Similar is the sorties paradox<http://en.wikipedia.org/wiki/Sorites_paradox>: A heap of sand has the property that removal of a single grain leaves a heap of sand--but a single grain of sand is not a heap. I recall hearing Rohit Parikh <http://web.gc.cuny.edu/philosophy/faculty/parikh.htm> give a talk on this 30 years or so ago. As I recall he had devised a logic in which this made sense. Perhaps it was in his paper on vague predicates since vagueness is one of his listed interests. By assuming x - 1 = x for x sufficiently large you would have a similar problem. But + replacing - is perhaps a different game. On Wed, Nov 14, 2012 at 4:15 PM, meekerdb <meekerdb@verizon.net> wrote:
On a related point, is there any worked out finitist arithmetic in which, for example, (10^500 + 1)=10^500?
Brent Meeker
On Tue, Nov 13, 2012 at 9:32 PM, Dan Asimov <dasimov@earthlink.net> wrote:
I'm pretty sure the shift in thinking -- at least among mathematicians --
occurred when Cauchy came up with the modern epsilon-delta definition of limit. Which Wikipedia says occurred in 1821.
I've seen way too many non-mathematically trained people insisting (e.g., on sci.math) that 0.9999... definitely does not, can not, equal 1. So I guess the shift among non-mathematicians is still in progress.
--Dan
On 2012-11-13, at 8:33 PM, Gary Antonick wrote:
Hi all,
I'm wondering if anyone knows when and why it was agreed that 0.999...=1.
That is, the expression meant its limit of 1 and not something that got closer and closer to 1.
I've asked several people and have gotten some big pieces but not quite
the
whole story: Keith Devlin (last week): before Cantor mathematicians considered "0.999..." to mean a *growing sequence* of 9's after the decimal. After Cantor it was decided that the expression meant the *limit* of this sequence: an infinite number of 9's after the decimal all at once. Steven Strogatz (this afternoon) suggested talking to John Stillwell John Stillwell (a couple hours ago) seemed to indicate the shift in perspective happened gradually, with Zeno arguing for the growing
sequence
(which would never get to 1) and everyone after the Axiom of Choice agreeing that the expression was referring to its limit.

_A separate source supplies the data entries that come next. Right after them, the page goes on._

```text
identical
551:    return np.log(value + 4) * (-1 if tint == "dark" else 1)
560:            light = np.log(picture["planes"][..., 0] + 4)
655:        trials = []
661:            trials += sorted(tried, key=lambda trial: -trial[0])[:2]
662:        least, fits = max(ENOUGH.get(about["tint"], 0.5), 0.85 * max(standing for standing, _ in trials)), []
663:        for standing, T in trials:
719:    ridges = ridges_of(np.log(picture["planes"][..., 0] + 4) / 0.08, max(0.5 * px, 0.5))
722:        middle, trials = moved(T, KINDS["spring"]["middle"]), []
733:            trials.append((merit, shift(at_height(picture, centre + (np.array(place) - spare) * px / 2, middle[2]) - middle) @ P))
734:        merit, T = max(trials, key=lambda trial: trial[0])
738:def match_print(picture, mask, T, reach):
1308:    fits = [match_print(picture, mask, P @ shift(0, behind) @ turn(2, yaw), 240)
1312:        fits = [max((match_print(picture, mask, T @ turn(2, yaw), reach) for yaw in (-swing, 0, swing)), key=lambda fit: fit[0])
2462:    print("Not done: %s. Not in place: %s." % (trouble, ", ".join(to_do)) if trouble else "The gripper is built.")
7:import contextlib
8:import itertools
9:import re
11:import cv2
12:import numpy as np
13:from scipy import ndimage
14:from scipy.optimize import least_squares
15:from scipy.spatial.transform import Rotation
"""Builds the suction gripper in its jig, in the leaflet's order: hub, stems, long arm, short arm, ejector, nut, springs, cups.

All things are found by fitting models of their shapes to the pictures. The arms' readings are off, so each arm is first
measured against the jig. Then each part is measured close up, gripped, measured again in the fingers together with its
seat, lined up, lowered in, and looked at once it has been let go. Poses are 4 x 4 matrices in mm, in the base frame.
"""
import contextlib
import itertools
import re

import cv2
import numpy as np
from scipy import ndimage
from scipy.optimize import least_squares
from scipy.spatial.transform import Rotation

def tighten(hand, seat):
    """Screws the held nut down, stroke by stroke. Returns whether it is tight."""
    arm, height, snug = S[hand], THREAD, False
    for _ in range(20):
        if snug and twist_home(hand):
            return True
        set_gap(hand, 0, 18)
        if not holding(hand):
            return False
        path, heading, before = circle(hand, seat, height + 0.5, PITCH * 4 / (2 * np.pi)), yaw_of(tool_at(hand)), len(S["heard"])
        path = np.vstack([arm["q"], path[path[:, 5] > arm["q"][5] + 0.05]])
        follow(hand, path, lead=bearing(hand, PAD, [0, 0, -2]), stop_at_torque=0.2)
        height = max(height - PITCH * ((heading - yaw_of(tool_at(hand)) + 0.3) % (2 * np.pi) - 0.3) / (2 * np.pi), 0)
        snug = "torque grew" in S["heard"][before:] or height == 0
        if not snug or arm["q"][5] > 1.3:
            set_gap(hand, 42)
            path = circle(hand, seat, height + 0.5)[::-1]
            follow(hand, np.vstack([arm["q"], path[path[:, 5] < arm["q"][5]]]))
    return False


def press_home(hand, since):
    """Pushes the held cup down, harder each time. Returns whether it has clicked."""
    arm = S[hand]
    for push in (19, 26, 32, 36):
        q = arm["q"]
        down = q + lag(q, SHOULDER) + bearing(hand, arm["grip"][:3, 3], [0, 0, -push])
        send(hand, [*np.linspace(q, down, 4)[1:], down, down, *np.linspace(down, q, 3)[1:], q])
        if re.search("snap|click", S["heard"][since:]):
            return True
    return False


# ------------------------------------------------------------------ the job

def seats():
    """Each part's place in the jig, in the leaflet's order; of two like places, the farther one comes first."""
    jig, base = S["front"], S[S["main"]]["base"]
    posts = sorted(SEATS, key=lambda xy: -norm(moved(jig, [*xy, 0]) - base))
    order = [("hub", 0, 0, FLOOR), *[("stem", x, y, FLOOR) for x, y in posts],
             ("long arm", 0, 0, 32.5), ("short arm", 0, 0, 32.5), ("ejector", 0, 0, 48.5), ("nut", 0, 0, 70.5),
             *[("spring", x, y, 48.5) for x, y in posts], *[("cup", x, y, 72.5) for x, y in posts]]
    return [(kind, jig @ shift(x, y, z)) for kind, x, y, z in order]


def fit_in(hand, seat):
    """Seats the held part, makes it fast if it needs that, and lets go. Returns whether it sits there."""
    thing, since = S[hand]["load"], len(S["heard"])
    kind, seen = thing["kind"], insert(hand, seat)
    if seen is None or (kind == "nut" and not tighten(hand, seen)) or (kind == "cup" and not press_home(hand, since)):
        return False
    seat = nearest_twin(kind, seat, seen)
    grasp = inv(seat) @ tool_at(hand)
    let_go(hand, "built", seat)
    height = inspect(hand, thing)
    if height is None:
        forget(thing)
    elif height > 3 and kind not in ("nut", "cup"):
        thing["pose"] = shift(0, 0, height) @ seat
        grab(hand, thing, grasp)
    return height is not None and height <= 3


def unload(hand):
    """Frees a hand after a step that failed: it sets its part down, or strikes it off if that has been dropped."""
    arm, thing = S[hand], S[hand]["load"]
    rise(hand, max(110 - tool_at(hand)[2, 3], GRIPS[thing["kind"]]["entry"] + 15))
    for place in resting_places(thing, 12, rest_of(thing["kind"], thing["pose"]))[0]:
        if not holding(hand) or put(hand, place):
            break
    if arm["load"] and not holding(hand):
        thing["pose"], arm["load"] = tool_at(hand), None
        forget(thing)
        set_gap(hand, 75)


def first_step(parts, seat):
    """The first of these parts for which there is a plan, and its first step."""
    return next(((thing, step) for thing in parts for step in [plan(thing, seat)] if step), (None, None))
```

-400 Zeno: 1/2 + 1/4 + 1/8 etc will never get to 1 -350 Aristotle: 1/2 + 1/4 + 1/8 etc eventually gets to 1 -300 Euclid: 1/4 + 1/4^2 + 1/4^3 + etc eventually gets to 1/3 1585 Stevin: 0.999... = 1 1671 Newton: 0.999... = 1 1858 Dedekind cuts 1880? Cantor 1904 Zermelo: Axiom of Choice
Does anyone have more precise timing for this shift from thinking?